In the present work, we describe the development and the validation of a convenient and fast LC-HRMS analytical method, which allows the simultaneous determination of a variety of FFAs in wine samples. The method employs a simple sample preparation and does not require any prior derivatization step. Twenty-seven saturated and unsaturated FFAs were analyzed in thirty samples of Greek white and rose, sparkling and non-sparkling, wines. The saturated FAs, in particular palmitic and stearic acids, constitute the major part of wine FFAs, while the oleic acid was the predominant unsaturated, found at significantly lower concentrations. The medium-chain C6:0 and the unsaturated C16:1 and C18:2 acids were found at higher concentrations in rose wines compared to white. Among MCFAs that may contribute to the aroma of the wine, caproic acid was the predominant one in both white and rose wines, followed by caprylic acid.

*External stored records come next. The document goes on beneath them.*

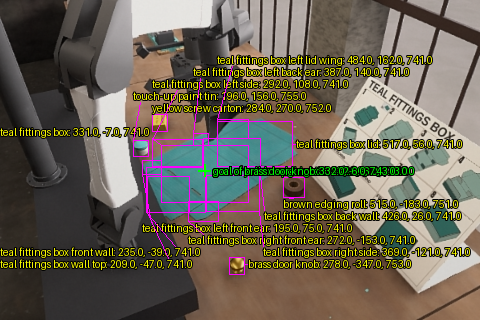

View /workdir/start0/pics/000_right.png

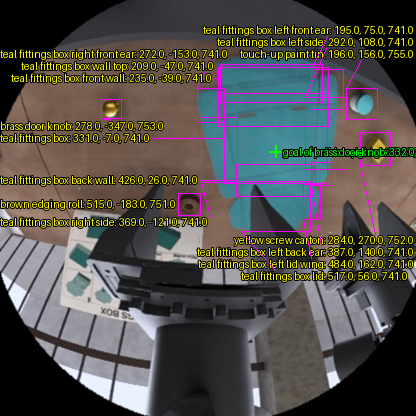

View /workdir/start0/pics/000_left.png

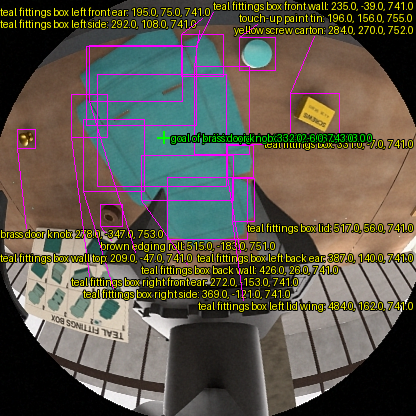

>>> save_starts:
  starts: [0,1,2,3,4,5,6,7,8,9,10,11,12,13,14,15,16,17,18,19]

The method developed and validated in the present study may find applications in future metabolomics studies on wines.

Supplementary Materials

The following supporting information can be downloaded at: https://www.mdpi.com/article/10.3390/separations11110321/s1, Table S1. List of analytes along with their exact masses [M-H]-, their chromatographic retention times Rt, and their limits of detection (LOD) and quantification (LOQ); Table S2. Accuracy (recovery %) and precision data (RSD %) in spiked wine samples; Figure S1. Sample preparation procedure; Figure S2. Extracted ion chromatograms (EICs) of each FFA in a white wine sample.

Funding

This research received no external funding.

Data Availability Statement

All data are available in the main text or the Supplementary Materials.

Acknowledgments

M.G.K. would like to thank Lóreal-UNESCO for the award “For Women in Science 2023”.

Conflicts of Interest

The author declares no conflict of interest.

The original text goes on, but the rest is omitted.